As extraordinárias histórias de dois homens que enriqueceram a biblioteca da sinagoga do Porto
Primeira história: Ano de 2015. Aos 90 anos de idade, um discreto cidadão faleceu na cidade do Porto. Não era judeu, mas sempre fora um apaixonado por temas relacionados com os judeus e havia juntado uma vasta e excelente biblioteca relacionada com o tema. Quando alguns membros da comunidade judaica do Porto estiveram na casa do falecido, ficaram muito impressionados com o que viram. Não era só a riqueza daquele conjunto de centenas de livros. Todos os cantos e recantos daquela casa evocavam a mais extrema penúria. Incrivelmente, um homem pobre havia construído uma biblioteca riquíssima sobre um tema muito singular, quase proibido. Quem era ele? Um homem devoto a Deus, que passou por várias religiões (católica, evangélica e outras ligadas ao espiritismo) e que outrora foi escravo de uma seita cristã totalitária e uniformizante. Provavelmente a sua alma nunca encontrou a verdadeira missão de vida, mas sem dúvida que essa missão passou, também, por fazer, década após década, uma coleção de livros fabulosa, a qual, em 2015, seria integrada na biblioteca da sinagoga do Porto, então extremamente pobre e carente, por força de um assalto ocorrido alguns anos antes.

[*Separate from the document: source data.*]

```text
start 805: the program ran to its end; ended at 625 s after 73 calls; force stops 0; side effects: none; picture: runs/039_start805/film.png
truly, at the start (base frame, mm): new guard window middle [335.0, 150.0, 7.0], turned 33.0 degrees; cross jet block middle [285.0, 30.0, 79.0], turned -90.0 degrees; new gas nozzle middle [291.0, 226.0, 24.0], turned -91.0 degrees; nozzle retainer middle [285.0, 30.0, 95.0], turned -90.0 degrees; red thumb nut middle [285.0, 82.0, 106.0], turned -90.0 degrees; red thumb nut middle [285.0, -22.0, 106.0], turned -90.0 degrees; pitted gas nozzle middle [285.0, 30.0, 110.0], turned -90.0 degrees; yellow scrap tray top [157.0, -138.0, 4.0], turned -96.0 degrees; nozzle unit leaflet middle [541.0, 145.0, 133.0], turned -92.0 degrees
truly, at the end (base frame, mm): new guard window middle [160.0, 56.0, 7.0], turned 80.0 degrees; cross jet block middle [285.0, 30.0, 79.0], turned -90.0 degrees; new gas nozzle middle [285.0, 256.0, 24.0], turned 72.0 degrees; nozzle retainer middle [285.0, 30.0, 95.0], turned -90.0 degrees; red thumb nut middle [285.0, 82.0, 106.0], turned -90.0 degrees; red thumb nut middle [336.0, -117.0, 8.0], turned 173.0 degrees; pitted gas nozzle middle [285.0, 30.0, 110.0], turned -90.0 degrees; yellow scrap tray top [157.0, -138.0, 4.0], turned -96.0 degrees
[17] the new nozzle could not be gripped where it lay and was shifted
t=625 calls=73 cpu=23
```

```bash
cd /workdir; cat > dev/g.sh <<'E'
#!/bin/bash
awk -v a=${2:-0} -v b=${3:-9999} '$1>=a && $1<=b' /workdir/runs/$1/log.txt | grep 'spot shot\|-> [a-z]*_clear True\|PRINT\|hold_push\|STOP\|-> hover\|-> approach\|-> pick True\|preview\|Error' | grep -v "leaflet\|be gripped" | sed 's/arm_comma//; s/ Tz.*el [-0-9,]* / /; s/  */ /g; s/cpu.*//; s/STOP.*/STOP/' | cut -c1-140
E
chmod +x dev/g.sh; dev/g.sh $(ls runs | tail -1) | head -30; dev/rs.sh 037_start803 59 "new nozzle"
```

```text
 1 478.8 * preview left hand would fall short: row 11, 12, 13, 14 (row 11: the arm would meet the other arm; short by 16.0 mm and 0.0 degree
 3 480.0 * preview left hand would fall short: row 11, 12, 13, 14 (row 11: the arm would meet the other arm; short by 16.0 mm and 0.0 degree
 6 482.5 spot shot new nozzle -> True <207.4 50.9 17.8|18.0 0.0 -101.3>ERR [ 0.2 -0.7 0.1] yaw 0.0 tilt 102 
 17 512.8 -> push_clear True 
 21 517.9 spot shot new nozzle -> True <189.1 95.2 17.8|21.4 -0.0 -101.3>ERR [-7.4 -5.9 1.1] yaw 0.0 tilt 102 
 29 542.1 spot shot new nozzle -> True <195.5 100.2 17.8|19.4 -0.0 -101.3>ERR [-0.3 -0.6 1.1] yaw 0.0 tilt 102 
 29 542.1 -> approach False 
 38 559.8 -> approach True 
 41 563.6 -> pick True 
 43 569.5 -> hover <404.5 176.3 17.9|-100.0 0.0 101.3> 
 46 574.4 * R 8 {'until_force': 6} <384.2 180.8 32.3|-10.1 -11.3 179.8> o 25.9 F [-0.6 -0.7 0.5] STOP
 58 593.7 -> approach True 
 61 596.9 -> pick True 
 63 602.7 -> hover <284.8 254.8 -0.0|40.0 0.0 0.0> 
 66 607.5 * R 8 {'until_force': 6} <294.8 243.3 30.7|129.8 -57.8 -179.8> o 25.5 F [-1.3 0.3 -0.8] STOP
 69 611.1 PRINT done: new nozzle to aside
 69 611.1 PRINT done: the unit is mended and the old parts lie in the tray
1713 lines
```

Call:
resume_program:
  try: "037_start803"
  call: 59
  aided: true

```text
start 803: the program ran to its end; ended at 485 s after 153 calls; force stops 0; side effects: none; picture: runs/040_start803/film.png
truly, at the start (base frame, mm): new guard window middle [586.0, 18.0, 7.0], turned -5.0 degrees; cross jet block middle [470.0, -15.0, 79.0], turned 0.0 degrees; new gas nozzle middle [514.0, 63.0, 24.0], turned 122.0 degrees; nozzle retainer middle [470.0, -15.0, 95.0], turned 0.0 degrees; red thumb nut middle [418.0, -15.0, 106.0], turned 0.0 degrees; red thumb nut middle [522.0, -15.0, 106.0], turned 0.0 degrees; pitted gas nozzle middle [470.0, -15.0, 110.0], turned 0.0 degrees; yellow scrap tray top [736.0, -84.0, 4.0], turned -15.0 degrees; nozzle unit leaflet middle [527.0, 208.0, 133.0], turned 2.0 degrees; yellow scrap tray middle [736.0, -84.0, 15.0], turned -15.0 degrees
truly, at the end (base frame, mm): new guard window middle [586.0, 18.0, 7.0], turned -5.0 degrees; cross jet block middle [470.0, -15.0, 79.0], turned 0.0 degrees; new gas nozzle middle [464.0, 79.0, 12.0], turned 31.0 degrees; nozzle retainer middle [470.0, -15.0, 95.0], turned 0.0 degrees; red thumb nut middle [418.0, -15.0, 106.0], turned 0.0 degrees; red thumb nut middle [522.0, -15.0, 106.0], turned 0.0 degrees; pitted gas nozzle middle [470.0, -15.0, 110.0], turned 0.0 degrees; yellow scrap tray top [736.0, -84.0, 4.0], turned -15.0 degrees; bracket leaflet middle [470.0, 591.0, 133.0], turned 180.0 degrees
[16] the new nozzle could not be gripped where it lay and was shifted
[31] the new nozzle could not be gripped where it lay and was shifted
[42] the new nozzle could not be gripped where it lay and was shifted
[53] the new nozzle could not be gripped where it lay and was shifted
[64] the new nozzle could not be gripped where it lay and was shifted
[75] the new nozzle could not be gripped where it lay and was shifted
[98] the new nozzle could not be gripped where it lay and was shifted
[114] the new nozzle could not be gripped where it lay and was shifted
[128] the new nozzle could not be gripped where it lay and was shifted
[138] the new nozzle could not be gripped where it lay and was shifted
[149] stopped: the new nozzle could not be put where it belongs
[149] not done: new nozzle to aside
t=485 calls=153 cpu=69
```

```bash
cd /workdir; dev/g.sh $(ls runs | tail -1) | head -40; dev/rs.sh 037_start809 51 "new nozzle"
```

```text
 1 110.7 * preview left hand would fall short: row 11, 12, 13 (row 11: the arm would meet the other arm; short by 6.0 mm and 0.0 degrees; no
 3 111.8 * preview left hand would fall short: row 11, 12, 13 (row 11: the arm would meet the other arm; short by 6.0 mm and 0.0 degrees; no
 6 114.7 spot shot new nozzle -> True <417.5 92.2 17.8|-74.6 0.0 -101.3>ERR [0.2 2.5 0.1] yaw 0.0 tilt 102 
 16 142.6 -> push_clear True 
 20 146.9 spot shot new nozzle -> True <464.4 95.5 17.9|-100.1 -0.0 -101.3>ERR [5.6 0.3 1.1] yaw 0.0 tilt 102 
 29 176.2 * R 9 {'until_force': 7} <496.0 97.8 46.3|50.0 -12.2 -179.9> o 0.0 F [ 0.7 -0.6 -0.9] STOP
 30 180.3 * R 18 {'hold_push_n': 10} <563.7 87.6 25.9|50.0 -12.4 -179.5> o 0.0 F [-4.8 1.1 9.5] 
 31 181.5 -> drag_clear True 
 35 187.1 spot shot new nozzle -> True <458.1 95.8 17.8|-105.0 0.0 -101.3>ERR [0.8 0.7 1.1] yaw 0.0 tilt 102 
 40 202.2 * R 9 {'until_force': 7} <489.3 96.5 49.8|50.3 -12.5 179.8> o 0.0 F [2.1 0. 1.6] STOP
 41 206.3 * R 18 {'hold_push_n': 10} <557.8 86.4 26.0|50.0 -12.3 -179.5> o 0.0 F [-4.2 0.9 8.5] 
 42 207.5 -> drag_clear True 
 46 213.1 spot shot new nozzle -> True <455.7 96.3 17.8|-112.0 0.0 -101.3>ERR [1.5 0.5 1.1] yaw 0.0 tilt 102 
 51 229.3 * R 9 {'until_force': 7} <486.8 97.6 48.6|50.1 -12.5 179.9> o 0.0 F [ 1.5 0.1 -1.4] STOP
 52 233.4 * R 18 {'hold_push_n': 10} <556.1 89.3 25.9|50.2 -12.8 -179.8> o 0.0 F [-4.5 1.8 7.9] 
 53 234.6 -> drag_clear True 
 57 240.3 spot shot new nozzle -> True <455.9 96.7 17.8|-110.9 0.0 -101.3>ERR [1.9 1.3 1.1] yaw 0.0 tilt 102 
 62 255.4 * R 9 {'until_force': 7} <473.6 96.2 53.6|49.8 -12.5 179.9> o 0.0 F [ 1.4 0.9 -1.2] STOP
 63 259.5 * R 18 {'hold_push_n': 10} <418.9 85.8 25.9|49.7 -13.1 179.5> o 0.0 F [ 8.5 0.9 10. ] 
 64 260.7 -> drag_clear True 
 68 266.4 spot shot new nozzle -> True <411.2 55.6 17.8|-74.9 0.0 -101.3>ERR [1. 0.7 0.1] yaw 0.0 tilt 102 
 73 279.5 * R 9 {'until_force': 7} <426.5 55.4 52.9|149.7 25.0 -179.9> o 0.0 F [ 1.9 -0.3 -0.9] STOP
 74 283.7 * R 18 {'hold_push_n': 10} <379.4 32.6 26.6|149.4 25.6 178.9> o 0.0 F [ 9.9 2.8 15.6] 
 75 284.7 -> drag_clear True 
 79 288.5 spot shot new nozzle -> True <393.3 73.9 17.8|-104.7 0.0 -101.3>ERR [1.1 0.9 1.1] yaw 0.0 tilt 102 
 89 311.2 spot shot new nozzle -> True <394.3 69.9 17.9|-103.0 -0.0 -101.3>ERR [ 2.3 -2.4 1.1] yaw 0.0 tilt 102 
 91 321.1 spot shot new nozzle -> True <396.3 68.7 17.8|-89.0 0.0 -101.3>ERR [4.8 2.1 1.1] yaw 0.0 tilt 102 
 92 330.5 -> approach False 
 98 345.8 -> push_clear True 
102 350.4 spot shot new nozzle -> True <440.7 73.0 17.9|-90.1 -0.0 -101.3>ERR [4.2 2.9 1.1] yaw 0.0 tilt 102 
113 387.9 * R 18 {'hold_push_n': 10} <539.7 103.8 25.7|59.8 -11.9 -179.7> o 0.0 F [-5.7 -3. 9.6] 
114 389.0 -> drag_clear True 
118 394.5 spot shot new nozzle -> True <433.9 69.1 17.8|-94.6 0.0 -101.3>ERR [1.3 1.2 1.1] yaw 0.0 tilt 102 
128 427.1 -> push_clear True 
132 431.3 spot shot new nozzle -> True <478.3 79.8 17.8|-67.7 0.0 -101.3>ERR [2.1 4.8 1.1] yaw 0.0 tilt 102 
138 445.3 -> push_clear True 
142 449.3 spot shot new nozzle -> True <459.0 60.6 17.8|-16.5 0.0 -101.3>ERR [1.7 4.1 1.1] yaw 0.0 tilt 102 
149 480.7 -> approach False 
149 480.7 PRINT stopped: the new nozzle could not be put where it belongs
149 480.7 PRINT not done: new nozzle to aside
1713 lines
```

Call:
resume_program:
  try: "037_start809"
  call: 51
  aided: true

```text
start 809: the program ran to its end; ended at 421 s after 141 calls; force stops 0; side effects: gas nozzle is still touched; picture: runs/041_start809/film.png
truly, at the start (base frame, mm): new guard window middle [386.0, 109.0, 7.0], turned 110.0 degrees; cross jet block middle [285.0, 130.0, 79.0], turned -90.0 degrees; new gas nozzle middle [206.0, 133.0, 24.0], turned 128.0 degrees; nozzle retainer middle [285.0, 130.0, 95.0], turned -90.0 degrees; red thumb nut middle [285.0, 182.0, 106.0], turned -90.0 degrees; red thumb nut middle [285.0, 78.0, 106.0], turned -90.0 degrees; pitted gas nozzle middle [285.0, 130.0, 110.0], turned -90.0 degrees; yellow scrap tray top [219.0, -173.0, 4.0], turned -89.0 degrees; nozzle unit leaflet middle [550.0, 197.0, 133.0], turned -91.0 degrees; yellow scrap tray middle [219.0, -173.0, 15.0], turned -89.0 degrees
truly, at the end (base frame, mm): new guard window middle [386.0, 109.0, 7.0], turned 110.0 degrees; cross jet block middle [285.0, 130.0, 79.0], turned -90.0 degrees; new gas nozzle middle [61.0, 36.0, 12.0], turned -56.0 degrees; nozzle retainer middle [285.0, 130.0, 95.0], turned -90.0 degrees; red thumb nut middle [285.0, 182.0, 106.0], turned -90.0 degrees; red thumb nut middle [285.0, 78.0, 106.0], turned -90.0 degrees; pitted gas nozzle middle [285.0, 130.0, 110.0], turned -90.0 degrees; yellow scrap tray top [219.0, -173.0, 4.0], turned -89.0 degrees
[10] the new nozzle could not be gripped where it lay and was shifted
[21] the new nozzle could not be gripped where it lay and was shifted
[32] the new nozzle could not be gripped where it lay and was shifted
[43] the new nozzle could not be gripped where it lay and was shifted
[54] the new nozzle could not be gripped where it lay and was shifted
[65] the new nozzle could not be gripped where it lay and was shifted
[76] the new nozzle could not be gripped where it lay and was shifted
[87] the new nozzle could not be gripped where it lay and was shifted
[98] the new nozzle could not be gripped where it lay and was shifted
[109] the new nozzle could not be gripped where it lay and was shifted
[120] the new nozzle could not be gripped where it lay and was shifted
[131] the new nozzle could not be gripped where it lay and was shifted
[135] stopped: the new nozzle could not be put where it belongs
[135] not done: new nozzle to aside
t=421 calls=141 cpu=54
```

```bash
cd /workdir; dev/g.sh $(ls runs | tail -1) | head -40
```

Segunda história: Ano de 2019. Aos 82 anos de idade, um discreto cidadão faleceu numa cidadezinha perto do Porto, deixando a sua vasta biblioteca para a sinagoga da cidade. Alfarrabista de profissão, era o sócio n.º 483 da associação nacional de inventores. Passava a vida em feiras. Era uma espécie de senhor Oliveira da Figueira dos livros do Tintim, fazendo lembrar os velhos judeus de feira da época quatrocentista. O colecionismo era a sua paixão: livros "raros e antigos" (na verdade nunca tão raros e antigos quanto isso), outros objectos, muitas bugigangas sem valor. Tinha sempre a mala do carro a abarrotar e era impossível não ter algo para vender a todo o momento. O seu automóvel velhíssimo pertencia aos tempos áureos dos automóveis. Quando o veículo arriou definitivamente, ele fartou-se de se lamentar lembrando a “mala espaçosa” do velho chaço. Os membros da comunidade judaica do Porto ofereceram-lhe outro carro. Foi a maior alegria que lhe podiam dar. Ele era homem sempre feliz, apesar de, em épocas diversas, ter visto morrer um filho, duas filhas, uma neta e o genro. Nunca perdeu a fé no Eterno. Um mês antes de morrer, já muito debilitado e desmemoriado, disse que Ado-nai o curaria das suas doenças e dar-lhe-ia a gestão de uma fábrica de perfumes, "talvez noutra vida ou nesta ainda!”.